Governments in Europe are also encouraging citizens to voluntarily
download tracking apps and establishing call centers to ask people for
permission to track their recent whereabouts.
“We realize that this is an infringement of fundamental rights and
freedoms, let’s not pretend it is not,” said Slovak Justice Minister
Maria Koliková after her government passed a law last week allowing its
public-health office to collect phone data. “In a democratic state, an
interference with fundamental rights and freedoms is possible if the
measure is proportionate to the purpose.”
Location-tracking has limits. To be fully effective, public-health
experts say, the number of active cases would have to fall to a point
where governments and contractors could handle the painstaking work of
pinpointing potential new cases.
Effective tracking would also require mass testing to identify who is infected with the new coronavirus, which often doesn’t cause symptoms.

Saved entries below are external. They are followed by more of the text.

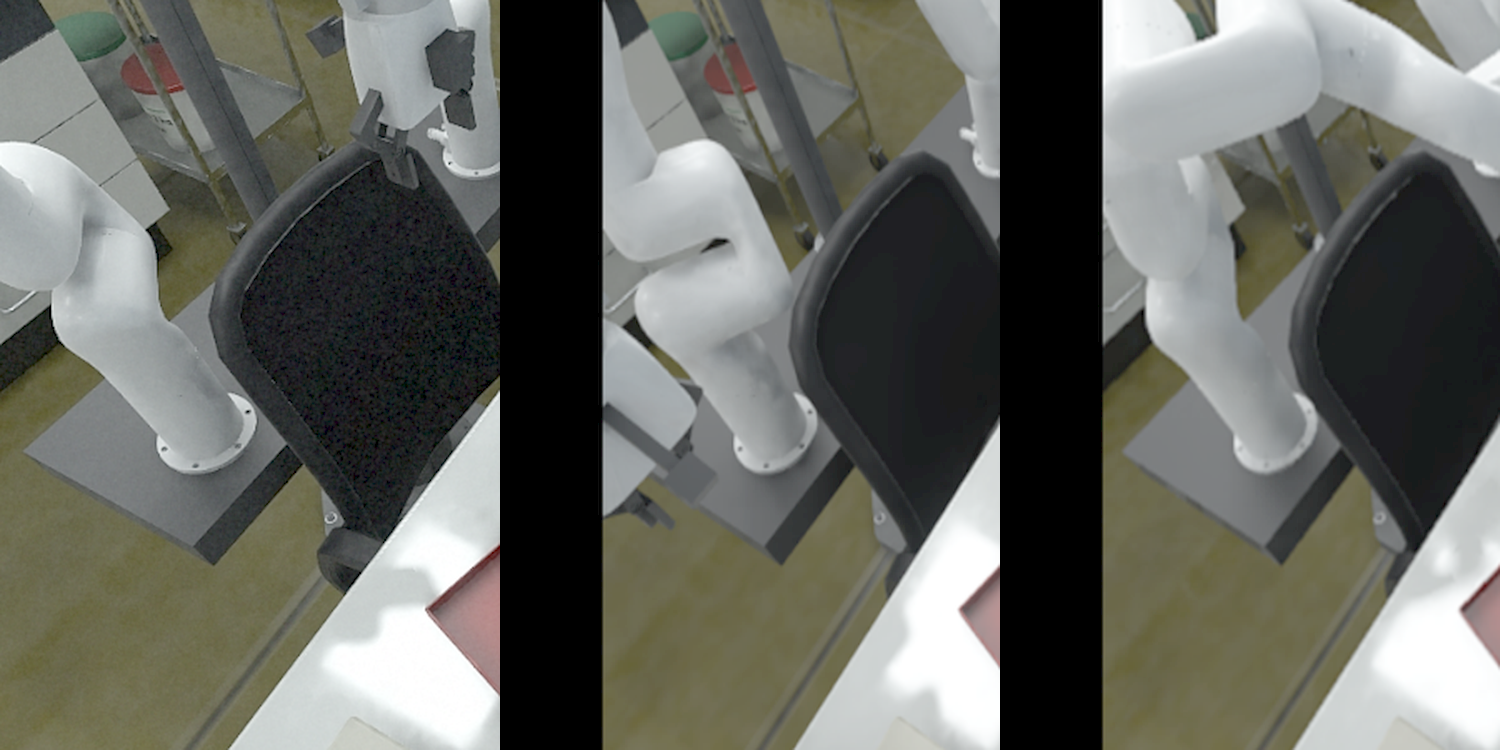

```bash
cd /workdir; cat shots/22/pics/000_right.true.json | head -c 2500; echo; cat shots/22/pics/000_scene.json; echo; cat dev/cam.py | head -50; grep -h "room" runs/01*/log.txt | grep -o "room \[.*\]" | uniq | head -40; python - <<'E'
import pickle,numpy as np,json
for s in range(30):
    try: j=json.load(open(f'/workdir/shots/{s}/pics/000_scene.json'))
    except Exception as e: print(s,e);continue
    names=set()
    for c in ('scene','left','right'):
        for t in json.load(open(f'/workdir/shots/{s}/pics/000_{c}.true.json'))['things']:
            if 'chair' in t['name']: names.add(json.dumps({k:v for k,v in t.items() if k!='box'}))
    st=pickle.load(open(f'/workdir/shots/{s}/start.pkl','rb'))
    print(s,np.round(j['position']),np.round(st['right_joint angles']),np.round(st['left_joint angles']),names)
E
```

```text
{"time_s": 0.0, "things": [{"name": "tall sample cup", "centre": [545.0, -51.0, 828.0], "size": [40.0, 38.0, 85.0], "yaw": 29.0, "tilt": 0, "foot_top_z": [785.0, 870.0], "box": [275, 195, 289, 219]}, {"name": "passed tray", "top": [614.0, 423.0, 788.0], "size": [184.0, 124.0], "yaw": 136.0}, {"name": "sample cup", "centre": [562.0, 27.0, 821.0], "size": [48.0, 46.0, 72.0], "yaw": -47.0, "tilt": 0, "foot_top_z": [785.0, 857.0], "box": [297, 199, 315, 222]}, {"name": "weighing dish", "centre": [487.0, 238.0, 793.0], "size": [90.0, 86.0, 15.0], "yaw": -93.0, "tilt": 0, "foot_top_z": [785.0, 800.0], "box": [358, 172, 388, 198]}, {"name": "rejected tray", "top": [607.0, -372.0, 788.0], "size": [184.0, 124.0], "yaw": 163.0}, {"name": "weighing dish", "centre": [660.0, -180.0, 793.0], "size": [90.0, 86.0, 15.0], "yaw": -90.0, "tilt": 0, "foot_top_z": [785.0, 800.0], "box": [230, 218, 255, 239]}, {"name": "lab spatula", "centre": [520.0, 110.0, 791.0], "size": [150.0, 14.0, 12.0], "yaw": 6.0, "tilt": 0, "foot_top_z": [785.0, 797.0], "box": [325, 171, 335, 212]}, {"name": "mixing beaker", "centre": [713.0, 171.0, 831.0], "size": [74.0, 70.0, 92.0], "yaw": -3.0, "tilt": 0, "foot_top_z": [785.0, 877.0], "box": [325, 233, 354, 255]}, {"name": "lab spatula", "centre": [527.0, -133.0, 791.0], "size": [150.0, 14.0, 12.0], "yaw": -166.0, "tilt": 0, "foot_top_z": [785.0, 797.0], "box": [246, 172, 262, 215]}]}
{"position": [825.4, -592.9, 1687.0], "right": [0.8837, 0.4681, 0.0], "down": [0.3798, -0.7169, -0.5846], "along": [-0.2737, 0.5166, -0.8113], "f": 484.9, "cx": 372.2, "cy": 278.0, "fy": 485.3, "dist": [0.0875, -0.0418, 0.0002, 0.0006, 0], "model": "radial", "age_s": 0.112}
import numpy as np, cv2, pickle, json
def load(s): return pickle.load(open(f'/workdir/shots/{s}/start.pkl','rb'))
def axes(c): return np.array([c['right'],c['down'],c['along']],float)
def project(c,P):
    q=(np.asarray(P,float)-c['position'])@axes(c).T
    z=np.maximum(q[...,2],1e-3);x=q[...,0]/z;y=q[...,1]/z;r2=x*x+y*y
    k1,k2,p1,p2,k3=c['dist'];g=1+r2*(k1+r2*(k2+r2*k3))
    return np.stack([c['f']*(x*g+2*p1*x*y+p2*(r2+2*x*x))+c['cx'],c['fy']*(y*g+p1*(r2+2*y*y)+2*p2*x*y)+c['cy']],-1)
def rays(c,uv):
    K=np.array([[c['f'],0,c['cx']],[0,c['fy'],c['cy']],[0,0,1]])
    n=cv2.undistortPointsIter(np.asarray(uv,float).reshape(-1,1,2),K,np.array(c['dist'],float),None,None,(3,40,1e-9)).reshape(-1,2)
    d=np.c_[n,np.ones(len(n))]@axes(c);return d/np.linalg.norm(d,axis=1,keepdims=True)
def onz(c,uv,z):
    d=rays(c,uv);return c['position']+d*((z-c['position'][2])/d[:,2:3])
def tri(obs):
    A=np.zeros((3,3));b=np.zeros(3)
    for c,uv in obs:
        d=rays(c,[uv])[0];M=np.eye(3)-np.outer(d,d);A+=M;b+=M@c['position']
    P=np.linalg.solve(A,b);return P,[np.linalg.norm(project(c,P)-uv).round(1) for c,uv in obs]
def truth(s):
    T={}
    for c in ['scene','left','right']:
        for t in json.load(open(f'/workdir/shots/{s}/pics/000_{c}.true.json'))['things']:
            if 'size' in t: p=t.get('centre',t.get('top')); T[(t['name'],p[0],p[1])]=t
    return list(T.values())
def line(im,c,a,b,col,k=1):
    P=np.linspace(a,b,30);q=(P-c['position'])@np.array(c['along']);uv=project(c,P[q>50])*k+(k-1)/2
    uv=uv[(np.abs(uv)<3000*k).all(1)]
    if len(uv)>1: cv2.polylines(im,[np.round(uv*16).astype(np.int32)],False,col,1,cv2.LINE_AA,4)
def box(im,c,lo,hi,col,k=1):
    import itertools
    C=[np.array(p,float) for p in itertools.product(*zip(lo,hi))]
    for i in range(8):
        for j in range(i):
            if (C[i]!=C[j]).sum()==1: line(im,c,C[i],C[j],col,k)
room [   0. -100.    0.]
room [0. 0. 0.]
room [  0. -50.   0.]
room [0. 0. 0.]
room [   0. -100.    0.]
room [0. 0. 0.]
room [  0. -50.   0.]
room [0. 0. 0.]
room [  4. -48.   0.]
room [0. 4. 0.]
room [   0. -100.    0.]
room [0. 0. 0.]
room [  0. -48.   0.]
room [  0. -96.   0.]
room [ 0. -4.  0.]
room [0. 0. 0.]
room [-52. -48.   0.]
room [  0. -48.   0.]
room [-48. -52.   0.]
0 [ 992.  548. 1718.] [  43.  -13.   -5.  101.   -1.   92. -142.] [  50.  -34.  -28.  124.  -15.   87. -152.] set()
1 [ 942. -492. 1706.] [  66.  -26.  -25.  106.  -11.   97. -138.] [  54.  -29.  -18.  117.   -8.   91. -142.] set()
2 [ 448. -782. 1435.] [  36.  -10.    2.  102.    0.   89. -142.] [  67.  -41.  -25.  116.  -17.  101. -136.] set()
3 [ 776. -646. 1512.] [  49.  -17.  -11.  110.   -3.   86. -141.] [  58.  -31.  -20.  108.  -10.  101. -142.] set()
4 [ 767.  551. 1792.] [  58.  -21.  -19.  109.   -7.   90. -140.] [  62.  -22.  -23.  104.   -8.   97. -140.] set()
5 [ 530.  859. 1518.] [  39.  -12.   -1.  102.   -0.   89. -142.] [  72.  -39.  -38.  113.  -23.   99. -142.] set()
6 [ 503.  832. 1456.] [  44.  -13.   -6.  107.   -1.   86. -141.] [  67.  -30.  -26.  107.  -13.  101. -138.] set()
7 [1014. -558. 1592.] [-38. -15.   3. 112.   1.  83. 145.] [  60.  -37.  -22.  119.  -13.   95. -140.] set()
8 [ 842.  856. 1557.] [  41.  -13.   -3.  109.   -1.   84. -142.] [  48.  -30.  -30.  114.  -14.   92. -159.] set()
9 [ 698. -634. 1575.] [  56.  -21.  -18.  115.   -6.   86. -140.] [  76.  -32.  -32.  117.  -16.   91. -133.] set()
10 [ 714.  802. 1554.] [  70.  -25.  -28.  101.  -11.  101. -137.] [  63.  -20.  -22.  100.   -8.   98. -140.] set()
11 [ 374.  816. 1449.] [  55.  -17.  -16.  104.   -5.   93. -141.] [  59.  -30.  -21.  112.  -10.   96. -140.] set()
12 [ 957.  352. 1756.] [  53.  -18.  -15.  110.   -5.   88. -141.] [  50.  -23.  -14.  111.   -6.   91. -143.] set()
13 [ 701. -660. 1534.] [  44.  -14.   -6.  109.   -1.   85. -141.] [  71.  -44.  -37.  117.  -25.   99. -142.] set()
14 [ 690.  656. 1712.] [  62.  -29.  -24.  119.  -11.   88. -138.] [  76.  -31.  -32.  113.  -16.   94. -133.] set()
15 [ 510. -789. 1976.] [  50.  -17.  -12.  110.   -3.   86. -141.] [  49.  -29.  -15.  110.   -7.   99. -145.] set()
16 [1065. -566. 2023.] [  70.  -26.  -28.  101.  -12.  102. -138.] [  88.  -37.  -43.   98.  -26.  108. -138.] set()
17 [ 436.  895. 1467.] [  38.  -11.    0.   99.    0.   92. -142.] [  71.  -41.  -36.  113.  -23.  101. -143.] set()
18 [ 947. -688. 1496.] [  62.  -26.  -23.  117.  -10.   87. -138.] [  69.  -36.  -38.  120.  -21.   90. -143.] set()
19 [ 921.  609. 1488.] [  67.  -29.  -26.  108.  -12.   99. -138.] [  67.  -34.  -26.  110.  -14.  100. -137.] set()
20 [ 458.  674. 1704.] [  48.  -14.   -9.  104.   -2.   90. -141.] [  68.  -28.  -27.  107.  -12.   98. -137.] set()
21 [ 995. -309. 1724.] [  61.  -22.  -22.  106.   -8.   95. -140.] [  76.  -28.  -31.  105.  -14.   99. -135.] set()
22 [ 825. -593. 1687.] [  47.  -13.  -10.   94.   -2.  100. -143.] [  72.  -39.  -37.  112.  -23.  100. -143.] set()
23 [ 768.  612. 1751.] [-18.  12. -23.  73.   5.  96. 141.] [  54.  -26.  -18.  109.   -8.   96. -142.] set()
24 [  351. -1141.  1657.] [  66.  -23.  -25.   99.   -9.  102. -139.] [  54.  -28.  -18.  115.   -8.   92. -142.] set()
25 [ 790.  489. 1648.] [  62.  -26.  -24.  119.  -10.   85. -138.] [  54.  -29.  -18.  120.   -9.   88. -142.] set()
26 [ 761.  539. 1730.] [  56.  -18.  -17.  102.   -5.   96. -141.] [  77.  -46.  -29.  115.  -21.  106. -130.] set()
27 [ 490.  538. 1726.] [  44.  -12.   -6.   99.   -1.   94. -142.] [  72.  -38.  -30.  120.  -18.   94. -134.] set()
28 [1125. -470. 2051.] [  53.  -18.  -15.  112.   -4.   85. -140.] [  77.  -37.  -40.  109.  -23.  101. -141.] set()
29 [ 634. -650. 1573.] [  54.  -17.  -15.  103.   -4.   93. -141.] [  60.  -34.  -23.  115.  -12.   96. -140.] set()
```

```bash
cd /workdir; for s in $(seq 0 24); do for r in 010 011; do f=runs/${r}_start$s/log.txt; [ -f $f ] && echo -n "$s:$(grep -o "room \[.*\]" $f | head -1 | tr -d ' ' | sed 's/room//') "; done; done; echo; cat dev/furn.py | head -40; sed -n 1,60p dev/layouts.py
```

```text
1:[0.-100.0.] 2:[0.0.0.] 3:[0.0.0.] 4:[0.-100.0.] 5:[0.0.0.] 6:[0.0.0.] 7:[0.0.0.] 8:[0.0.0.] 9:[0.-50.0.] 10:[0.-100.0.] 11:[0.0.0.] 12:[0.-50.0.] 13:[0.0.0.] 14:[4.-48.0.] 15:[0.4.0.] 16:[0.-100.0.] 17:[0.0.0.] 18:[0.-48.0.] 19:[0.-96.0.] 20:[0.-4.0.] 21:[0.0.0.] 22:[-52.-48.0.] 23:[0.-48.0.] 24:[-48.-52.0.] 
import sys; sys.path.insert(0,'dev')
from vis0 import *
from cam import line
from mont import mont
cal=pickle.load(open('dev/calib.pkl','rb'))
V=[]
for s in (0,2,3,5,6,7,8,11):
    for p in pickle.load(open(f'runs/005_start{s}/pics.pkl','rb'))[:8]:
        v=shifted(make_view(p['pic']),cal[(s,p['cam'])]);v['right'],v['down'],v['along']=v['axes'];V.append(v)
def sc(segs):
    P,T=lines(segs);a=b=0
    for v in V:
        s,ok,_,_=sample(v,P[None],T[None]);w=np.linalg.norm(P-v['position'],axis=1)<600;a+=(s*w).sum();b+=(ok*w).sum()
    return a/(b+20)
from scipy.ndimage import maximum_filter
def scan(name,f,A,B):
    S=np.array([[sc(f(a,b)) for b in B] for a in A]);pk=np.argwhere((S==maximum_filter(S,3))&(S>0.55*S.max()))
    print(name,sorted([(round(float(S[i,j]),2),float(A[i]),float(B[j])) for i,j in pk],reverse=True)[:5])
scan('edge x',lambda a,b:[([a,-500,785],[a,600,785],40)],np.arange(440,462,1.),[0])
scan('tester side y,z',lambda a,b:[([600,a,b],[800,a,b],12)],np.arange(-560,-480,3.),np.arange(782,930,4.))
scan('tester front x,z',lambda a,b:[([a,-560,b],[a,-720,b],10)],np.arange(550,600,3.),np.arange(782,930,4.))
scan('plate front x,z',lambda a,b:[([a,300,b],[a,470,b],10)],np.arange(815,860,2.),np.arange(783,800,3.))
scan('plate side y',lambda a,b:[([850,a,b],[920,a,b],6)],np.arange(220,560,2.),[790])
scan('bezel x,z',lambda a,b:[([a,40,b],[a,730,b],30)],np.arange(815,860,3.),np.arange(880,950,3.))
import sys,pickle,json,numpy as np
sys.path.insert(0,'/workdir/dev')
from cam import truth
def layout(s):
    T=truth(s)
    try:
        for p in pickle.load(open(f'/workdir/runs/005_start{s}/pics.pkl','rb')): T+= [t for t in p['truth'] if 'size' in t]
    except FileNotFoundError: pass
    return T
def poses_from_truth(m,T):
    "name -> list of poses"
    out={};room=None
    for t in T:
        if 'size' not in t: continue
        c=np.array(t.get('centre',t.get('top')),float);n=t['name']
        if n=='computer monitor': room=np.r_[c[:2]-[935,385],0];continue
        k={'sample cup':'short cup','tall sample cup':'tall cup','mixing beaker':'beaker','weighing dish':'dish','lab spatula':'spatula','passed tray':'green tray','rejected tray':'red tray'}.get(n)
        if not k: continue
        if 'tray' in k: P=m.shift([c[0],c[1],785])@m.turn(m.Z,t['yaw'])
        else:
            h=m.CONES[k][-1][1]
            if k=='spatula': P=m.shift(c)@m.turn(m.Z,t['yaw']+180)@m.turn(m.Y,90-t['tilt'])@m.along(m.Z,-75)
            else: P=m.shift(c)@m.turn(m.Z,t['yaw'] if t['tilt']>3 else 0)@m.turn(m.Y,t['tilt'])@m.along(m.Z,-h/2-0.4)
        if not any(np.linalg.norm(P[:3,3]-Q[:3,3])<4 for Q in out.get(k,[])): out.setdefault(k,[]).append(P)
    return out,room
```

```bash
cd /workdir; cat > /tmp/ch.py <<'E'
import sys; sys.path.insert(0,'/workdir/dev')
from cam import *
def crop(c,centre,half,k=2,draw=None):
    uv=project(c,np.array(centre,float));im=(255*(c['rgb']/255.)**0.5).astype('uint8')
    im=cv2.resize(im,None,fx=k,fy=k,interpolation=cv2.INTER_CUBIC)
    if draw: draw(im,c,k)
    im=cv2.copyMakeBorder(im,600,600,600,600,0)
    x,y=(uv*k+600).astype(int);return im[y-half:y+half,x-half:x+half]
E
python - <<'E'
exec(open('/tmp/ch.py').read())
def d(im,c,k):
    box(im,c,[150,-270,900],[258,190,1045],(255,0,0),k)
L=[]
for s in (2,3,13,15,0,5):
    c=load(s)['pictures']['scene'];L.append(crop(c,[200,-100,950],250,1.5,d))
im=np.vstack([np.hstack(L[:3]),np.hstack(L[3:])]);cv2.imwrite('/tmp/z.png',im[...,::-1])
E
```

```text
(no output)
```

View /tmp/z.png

At best, public-health experts say, location-tracking could serve as
an interim measure allowing some level of normal life to resume before a
vaccine is available.
Iceland started mass testing in February and formed a team of
“contact tracers” made up mostly of police officers. The country this
week released a mobile tracking app, among the first European countries
to do so. Iceland isn’t in the EU but follows GDPR.
Using GPS data, the new app, created by Icelandic tech companies and
run by the country’s health authorities, will supplement the detective
techniques used by the team of around 50 contact tracers to track down
potential infections.
Ævar Pálmi Pálmason, the police superintendent in charge of the team,
said the app was developed with parliamentary oversight. Tracking won’t
be used to enforce quarantines, although anyone who breaches them can
be fined up to 250,000 Icelandic kronas ($1,750).
“We observe a very high sense of duty and solidarity,” said Alma Möller, Iceland’s director of health.
Iceland has maintained less severe social-distancing measures than
most other European countries, including permitting gatherings of up to
20 people.
Public-health experts say the efforts of Iceland, an island nation
with 360,000 residents and one international airport, could be hard to
replicate in larger countries.
Around 60% of a country’s population would need to download such an
app for it to be effective, said David Bonsall, a senior researcher at
Oxford’s Nuffield Department of Medicine and one of the project’s
leaders.
“Your options really are to send everybody home, to isolate entire
populations or to be smart about those people you need to isolate,” said
Mr. Bonsall.
In the Czech Republic, a government-contracted call center dials up
individuals who have tested positive and asks for their permission to
review their geolocation and personal data over the phone together. The
call center then uses that information to assess who else needs to be
tested or isolated.
In the U.K., Oxford University researchers developed an app that uses
Bluetooth to track who people come into contact with, which can be used
to alert anyone believed to have contracted the coronavirus. The
researchers share their work to help the U.K. National Health Service
and the Norwegian Institute of Public Health develop their own
contact-tracing apps.
Belgian researchers are also developing a mobile app to track people
with coronavirus, said Olivier Degomme, a professor in public health at
Ghent University.
Contact-tracing apps will only start to be useful several weeks from
now, when governments are expected to relax lockdown measures and people
interact more in public places, Mr. Degomme said.
“The biggest risk is to have a new flare up after one or two weeks
because people think the measures have been lifted and we can just go
back to business as usual,” he said.